There were comments from Susan of Litchfield about children going to the abusive parent because of assumed allegations of abuse. Her feeling is that Parental Alienation took her kids away because it was her ex’s defense against her. She stated that her children were sexually abused but yet the experts and her ex claimed that she was the alienator and removed her custody with her children from her. She believes that both parents should have visitation but in her case, they left her destitute and unable to afford supervised visits even if she was the alienator. She believes that kids are really in danger but some “camps” believe GAL/AMC/Therapist/Evaluators are not thorough enough in their investigative techniques causing false allegations of Parental Alienation. Then Don from Trumbull spoke up. He was followed by Peter Szymonik, an Attorney/GAL, who addressed the issue the GAL/AMC referral list and that there needs to be a better system of assigning GAL’s and AMC’s. Our present system seems to follow the ‘good ol’ boys network” with judges only referring cases to their “buddies”, which leaves out any GAL’s and AMC’s who are not connected politically.

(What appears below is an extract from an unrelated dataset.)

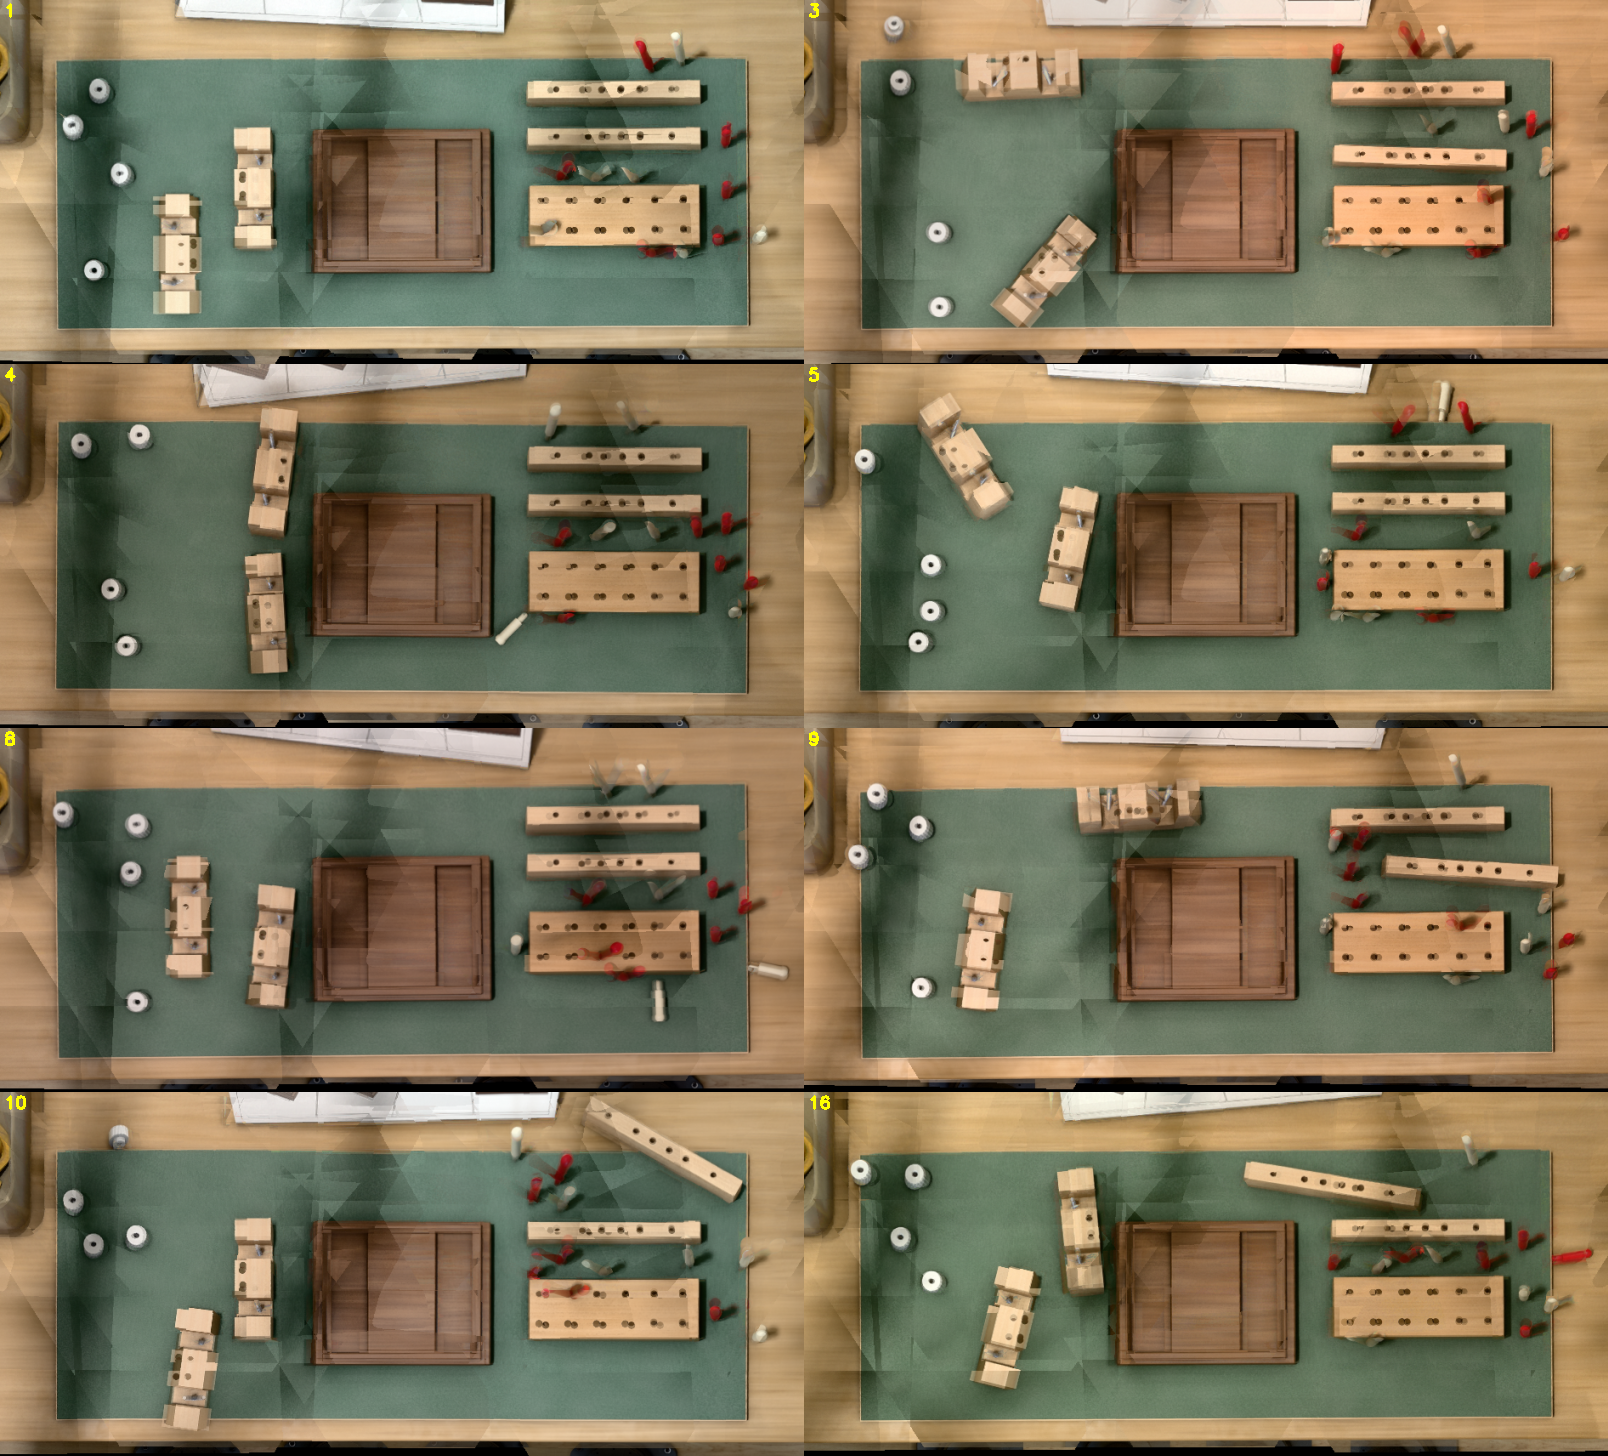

In the end, the rally was quite a success with people from all over in attendance to show their support for Bill No. 77, a Presumption of Shared Parenting. Many believe that if this bill was passed, it might just end many of the abuses now going on in our family court system. And if this bill is not passed, there is still a lot of awareness and education happening in the state of Connecticut that we need to continue this fight until we get it passed.